Engineering CoO/Co3O4 Heterostructures Coupled with Adjacent Fe Single Atoms to Boost Tandem Electrocatalytic Nitrate Reduction for High-Efficiency Ammonia Production

Abstract

Electrocatalytic nitrate reduction offers a promising and sustainable technology for ammonia synthesis. However, the different adsorption configurations of *NO3 and *NO2 intermediates pose significant challenges for a single active site to simultaneously optimise their binding energies. A key issue lies in the accumulation of nitrite on the Fe single-atom site, resulting in the sluggish kinetics of the subsequent deoxygenation and hydrogenation steps.
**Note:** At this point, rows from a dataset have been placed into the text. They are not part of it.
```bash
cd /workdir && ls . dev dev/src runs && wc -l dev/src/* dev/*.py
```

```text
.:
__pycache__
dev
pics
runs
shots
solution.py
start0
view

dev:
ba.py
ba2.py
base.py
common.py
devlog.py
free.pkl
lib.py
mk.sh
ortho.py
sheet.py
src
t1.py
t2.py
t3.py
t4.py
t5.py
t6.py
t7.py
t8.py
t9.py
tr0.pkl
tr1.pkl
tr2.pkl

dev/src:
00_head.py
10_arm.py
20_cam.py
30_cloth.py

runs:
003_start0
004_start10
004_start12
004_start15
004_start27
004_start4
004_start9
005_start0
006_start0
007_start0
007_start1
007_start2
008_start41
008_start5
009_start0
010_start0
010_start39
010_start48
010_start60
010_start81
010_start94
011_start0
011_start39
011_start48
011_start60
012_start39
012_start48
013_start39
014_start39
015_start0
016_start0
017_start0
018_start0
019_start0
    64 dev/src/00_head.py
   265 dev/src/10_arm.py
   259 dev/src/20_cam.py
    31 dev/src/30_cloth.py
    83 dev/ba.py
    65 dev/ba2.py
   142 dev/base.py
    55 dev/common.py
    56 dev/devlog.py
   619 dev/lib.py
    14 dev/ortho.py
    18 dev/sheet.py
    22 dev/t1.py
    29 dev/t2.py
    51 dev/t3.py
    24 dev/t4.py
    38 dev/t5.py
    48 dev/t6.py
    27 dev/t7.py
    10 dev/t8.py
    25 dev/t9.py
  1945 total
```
To effectively deal with this issue, in this work, a novel tandem catalyst was developed by integrating atomically dispersed Fe single atoms with adjacent CoO/Co3O4 heterostructures to boost the electroreduction of NO3− to NH3. The obtained tandem catalyst structure delivered a remarkable Faradaic efficiency of 99.6% and an exceptional ammonia yield rate of 2.28 mmol h−1 mgcat.−1. Density functional theory calculations were also conducted, indicating that the CoO/Co3O4 heterostructure can efficiently tune the adsorption geometry of nitrite, thereby accelerating the electroreduction of nitrite to ammonia. Through elucidating both the detailed reaction pathway and tandem catalytic mechanism, this work provides valuable insights for the rational design of next-generation single-atom-based eNO3RR electrocatalysts.